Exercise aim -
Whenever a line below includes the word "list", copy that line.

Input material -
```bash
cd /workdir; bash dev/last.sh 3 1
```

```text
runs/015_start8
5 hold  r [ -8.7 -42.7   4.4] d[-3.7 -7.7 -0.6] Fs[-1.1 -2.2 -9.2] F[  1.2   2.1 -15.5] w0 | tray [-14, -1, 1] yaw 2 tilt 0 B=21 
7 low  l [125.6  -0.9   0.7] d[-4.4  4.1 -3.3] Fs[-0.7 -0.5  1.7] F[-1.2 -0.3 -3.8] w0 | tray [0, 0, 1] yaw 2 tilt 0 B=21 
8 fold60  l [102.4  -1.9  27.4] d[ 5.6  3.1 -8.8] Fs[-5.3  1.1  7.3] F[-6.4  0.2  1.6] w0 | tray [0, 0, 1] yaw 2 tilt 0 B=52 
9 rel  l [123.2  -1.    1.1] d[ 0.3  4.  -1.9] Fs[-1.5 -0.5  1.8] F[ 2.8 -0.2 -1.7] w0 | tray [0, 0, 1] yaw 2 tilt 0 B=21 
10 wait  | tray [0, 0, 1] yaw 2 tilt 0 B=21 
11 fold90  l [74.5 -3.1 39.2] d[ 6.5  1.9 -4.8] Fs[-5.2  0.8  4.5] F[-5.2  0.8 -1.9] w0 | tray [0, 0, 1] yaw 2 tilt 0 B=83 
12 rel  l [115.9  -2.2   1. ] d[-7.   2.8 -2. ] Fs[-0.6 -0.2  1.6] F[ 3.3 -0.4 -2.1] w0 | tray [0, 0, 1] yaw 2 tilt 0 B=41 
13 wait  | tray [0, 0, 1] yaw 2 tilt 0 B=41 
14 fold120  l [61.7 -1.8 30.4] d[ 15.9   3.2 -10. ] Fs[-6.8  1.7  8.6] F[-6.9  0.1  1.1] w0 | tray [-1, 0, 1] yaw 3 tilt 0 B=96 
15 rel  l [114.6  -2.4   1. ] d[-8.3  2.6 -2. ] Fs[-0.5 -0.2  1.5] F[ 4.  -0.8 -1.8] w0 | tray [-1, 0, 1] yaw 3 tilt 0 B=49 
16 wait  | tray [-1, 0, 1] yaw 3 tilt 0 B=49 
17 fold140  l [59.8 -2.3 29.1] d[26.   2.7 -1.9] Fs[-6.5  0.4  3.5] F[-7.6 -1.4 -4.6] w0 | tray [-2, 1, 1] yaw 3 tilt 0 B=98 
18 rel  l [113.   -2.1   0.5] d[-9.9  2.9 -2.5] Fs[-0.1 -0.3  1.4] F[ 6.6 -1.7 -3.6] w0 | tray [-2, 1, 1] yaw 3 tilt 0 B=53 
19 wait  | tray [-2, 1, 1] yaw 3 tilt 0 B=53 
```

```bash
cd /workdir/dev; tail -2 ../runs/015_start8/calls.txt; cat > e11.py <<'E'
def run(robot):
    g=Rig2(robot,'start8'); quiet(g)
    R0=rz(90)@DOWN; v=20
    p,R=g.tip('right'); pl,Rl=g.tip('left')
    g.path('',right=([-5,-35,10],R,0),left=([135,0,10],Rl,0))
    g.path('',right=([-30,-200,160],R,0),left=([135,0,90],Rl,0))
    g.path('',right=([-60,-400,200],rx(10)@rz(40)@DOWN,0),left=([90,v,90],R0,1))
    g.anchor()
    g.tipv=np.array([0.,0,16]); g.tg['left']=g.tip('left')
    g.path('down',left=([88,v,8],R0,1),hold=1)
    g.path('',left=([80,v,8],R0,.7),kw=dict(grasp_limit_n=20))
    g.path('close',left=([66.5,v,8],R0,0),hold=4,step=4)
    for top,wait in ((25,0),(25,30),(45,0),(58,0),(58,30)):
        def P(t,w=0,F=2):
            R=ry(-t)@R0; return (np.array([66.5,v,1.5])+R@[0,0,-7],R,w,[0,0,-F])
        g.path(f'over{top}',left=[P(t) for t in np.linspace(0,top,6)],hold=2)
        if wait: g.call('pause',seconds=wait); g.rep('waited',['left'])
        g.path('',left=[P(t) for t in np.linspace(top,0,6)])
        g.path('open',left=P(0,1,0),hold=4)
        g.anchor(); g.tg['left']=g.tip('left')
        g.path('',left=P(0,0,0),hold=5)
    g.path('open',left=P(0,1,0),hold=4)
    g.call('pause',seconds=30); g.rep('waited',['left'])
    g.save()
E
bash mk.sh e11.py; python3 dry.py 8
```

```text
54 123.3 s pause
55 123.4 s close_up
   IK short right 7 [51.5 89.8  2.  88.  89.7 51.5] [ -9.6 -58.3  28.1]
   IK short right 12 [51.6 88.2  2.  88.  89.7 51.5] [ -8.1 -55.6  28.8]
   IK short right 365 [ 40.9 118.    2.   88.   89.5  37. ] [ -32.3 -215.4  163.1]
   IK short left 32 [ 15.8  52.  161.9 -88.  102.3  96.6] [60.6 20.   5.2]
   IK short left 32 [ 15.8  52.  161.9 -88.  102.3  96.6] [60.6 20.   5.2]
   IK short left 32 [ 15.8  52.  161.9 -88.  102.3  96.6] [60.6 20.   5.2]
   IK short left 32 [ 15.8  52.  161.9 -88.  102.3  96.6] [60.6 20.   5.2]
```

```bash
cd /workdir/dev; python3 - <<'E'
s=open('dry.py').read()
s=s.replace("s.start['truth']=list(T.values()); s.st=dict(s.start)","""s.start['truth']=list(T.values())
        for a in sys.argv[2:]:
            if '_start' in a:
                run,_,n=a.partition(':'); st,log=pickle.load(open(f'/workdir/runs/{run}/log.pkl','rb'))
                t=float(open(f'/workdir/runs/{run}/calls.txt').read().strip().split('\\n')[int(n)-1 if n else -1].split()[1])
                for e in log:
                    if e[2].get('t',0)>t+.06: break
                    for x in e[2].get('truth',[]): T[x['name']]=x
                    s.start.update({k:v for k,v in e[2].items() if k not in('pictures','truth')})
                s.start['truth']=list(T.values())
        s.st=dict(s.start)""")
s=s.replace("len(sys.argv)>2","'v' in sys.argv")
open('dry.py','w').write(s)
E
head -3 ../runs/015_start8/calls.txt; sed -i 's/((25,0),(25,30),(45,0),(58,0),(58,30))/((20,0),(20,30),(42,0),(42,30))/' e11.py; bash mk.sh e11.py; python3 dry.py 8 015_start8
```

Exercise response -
s=s.replace("s.start['truth']=list(T.values()); s.st=dict(s.start)","""s.start['truth']=list(T.values())
                s.start['truth']=list(T.values())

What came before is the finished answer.